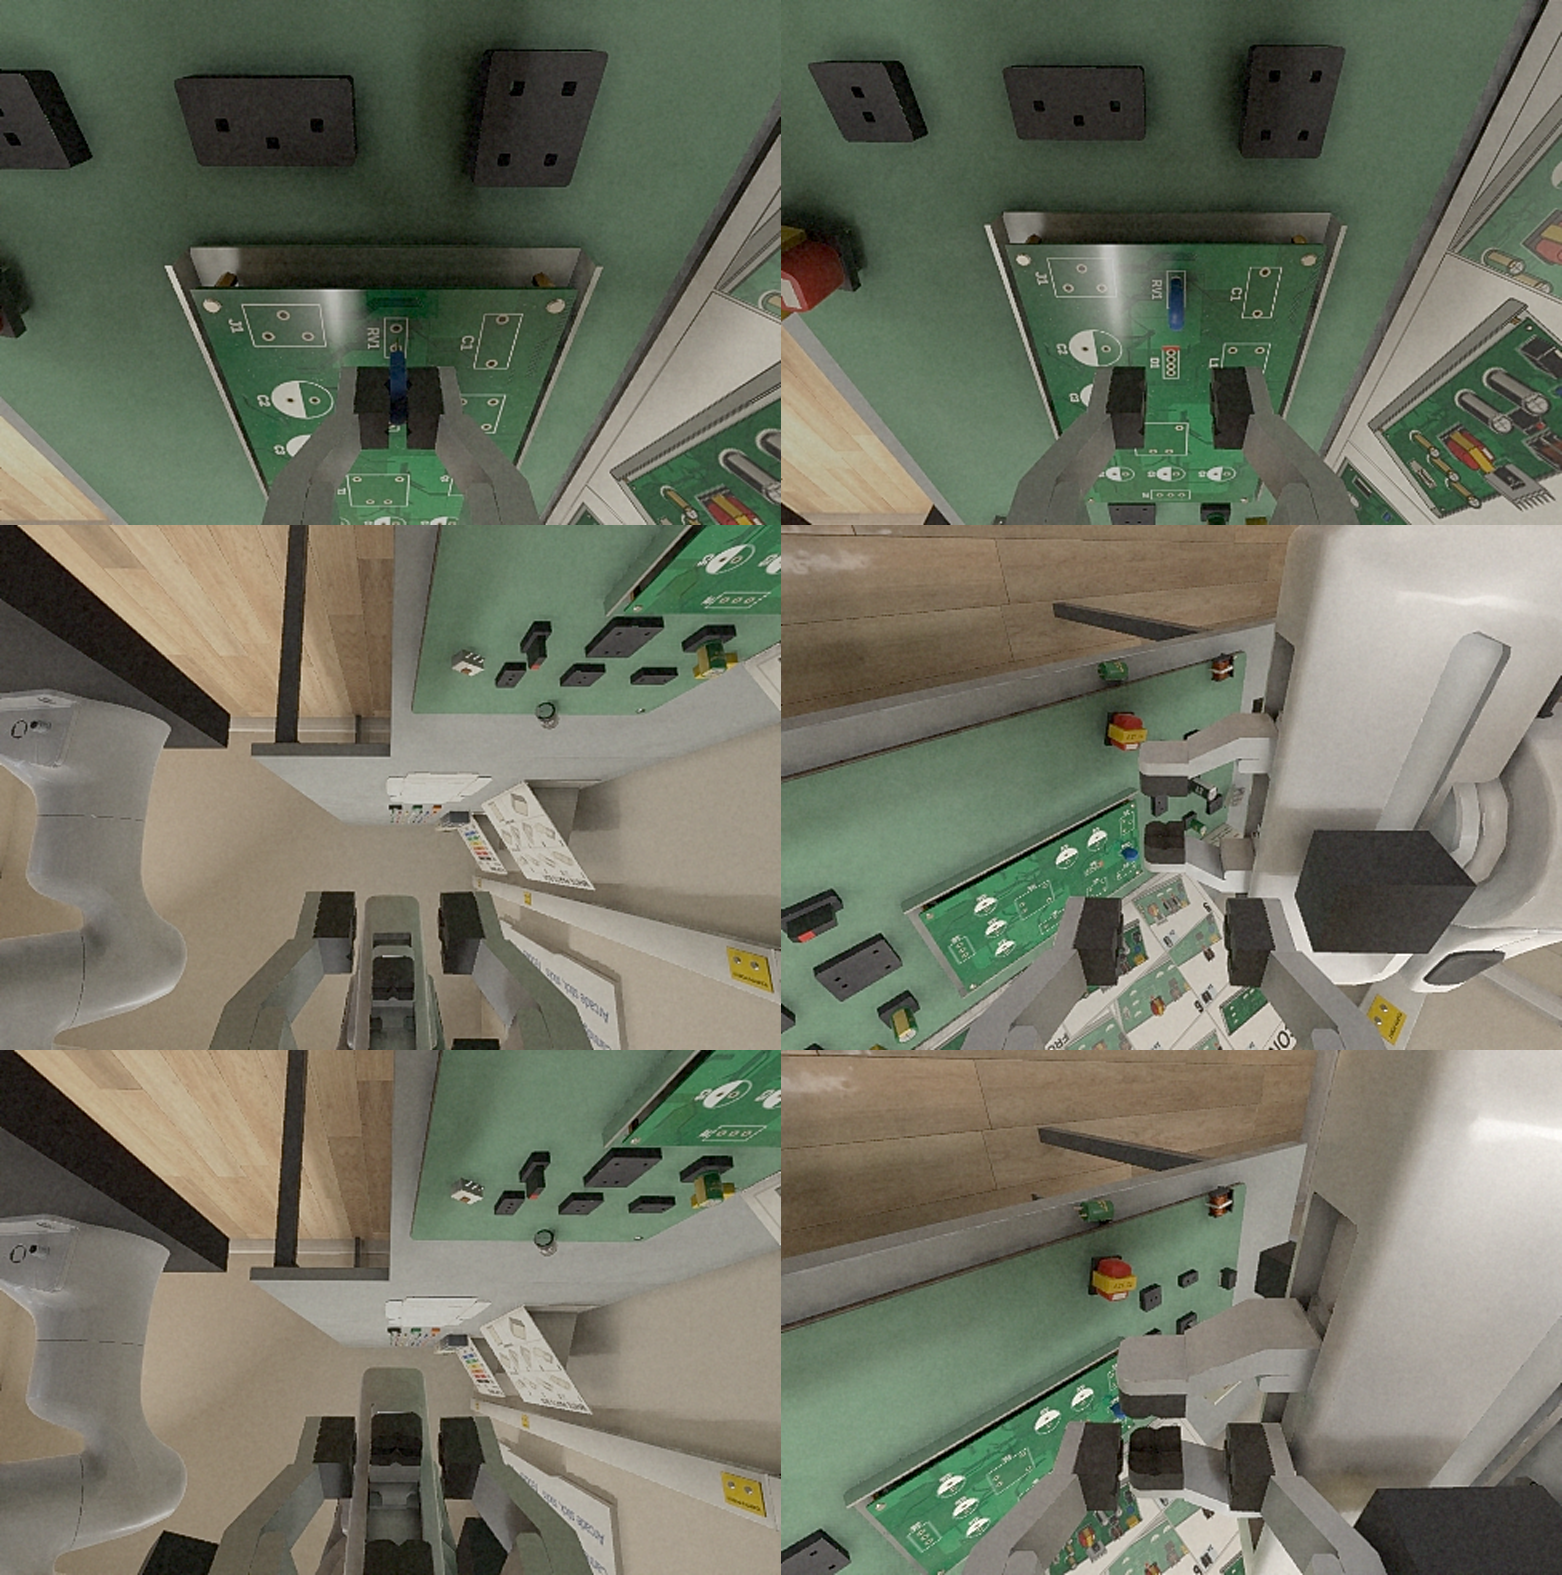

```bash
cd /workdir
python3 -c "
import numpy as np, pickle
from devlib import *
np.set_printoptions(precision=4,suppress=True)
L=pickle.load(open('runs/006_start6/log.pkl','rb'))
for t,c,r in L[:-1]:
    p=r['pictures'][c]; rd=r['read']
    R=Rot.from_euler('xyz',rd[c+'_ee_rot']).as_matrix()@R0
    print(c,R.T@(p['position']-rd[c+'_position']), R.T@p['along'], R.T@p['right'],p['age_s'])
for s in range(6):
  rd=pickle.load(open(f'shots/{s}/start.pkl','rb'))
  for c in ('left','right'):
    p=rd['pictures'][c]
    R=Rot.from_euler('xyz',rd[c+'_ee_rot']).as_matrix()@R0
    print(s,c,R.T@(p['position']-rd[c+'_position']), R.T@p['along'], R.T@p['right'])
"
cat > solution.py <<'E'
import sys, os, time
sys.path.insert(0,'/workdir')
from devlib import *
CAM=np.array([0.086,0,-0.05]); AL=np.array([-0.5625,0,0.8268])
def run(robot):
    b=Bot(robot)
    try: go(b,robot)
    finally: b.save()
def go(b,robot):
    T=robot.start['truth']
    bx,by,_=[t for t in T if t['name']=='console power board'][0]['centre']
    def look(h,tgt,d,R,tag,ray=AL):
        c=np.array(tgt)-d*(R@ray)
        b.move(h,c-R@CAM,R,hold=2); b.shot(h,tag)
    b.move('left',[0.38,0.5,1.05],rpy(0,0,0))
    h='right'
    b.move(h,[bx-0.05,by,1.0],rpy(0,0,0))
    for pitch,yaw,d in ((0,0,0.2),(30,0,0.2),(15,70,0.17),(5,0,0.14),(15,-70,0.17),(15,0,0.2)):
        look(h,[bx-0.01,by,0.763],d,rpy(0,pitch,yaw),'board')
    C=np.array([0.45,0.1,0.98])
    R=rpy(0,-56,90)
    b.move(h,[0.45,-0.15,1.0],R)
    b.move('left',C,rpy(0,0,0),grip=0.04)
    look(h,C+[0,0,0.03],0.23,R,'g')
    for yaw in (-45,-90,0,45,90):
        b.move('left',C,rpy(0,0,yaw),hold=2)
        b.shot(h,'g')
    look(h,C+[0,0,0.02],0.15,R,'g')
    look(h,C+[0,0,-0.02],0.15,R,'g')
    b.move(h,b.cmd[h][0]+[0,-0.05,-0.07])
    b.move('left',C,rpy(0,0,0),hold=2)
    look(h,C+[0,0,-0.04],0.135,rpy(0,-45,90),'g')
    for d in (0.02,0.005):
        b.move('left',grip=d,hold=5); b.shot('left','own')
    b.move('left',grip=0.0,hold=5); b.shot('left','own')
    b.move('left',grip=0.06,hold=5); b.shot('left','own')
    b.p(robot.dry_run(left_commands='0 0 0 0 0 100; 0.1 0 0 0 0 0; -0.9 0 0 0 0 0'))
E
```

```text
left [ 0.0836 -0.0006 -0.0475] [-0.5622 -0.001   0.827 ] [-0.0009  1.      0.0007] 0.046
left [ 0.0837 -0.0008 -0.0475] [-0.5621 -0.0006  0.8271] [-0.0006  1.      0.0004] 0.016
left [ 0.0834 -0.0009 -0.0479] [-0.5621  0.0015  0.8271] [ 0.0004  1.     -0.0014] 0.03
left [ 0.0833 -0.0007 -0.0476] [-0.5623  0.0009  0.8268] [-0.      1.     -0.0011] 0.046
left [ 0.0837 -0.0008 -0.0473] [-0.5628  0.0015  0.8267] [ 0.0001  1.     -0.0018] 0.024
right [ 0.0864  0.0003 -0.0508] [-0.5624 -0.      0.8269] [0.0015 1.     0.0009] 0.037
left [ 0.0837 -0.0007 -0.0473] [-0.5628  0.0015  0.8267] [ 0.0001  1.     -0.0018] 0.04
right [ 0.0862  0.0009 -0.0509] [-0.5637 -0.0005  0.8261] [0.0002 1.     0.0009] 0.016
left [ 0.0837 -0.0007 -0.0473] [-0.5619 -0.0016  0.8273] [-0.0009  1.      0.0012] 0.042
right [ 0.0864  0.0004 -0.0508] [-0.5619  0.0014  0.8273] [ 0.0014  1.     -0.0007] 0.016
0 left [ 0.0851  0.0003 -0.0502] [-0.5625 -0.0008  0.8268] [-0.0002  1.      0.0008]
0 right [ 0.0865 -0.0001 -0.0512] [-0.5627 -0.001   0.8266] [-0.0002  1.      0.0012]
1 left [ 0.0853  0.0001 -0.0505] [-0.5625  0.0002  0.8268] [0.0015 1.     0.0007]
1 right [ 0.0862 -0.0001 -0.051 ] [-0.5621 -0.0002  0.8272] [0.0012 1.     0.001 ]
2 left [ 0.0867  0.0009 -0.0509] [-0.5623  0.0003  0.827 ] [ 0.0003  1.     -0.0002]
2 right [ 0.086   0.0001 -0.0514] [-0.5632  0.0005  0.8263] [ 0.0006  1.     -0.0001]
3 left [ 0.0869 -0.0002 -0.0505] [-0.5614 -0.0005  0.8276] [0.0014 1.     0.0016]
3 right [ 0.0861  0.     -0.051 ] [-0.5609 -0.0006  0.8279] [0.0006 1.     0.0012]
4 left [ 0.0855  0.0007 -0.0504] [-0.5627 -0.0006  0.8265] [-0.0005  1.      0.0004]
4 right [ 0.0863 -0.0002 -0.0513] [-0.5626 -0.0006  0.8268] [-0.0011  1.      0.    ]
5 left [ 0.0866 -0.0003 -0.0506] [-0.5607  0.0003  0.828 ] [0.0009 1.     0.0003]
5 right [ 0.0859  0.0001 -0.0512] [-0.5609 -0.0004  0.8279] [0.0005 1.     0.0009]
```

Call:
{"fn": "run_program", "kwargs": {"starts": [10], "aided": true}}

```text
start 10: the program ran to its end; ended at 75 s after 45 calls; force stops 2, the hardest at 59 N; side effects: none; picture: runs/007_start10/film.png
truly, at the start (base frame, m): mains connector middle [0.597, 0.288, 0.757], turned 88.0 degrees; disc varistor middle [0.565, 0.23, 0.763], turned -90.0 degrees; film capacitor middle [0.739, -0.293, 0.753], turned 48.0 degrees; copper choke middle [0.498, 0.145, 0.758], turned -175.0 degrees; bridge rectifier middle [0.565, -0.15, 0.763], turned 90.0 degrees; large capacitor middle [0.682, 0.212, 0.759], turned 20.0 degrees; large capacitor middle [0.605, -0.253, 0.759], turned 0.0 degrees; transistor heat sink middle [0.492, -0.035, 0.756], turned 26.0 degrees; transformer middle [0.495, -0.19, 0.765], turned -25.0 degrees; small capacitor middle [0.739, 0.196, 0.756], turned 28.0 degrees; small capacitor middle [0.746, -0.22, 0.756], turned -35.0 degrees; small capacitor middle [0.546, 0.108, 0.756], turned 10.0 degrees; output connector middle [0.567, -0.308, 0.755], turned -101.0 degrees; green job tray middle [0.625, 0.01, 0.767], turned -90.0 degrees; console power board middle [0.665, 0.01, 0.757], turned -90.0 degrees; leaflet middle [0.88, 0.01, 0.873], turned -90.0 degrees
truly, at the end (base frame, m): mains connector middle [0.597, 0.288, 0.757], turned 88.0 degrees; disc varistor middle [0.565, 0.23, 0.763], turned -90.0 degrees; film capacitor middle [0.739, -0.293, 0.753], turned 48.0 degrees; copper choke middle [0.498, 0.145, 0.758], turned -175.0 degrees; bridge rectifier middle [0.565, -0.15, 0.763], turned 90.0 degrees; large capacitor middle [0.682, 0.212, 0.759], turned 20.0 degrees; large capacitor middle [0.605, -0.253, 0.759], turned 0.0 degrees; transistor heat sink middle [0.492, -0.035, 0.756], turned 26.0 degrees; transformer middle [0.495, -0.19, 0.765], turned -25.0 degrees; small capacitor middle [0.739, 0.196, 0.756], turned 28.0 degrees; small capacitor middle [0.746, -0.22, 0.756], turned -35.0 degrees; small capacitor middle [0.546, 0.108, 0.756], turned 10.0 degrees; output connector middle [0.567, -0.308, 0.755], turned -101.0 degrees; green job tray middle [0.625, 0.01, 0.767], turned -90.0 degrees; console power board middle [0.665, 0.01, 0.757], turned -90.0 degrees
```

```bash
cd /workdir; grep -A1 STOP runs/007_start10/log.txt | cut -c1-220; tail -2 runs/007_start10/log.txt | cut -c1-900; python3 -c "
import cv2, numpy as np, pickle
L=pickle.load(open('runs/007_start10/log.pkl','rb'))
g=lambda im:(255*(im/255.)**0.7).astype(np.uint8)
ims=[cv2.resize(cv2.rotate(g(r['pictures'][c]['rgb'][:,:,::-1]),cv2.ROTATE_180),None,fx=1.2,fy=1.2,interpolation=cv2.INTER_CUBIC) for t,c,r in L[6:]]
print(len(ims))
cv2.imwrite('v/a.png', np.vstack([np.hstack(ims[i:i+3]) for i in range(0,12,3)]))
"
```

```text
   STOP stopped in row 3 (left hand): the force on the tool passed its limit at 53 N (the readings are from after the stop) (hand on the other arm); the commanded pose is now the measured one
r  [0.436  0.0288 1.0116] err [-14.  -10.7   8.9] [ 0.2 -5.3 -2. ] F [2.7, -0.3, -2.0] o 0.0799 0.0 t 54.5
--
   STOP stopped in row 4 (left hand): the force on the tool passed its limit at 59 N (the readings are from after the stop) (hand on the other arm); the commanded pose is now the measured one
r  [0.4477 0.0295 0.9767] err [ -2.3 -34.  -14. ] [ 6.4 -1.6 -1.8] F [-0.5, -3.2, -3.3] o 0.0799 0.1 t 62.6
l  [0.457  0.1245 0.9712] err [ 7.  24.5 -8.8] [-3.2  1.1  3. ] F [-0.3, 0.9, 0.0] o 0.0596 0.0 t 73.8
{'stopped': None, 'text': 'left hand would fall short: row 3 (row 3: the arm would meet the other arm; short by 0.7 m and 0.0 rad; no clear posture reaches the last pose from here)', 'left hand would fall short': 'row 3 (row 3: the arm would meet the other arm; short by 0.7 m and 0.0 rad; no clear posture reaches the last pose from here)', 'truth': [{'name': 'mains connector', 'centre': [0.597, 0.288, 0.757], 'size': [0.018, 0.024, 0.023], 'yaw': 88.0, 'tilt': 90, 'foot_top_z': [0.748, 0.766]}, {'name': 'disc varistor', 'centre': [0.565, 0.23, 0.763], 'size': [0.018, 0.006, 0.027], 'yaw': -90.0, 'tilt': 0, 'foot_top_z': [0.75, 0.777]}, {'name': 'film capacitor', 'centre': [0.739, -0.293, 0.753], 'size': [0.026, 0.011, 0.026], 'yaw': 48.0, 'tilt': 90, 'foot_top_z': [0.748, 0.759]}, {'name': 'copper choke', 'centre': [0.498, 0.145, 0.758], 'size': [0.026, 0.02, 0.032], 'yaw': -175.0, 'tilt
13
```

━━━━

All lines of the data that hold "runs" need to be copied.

L=pickle.load(open('runs/006_start6/log.pkl','rb'))
start 10: the program ran to its end; ended at 75 s after 45 calls; force stops 2, the hardest at 59 N; side effects: none; picture: runs/007_start10/film.png
cd /workdir; grep -A1 STOP runs/007_start10/log.txt | cut -c1-220; tail -2 runs/007_start10/log.txt | cut -c1-900; python3 -c "
L=pickle.load(open('runs/007_start10/log.pkl','rb'))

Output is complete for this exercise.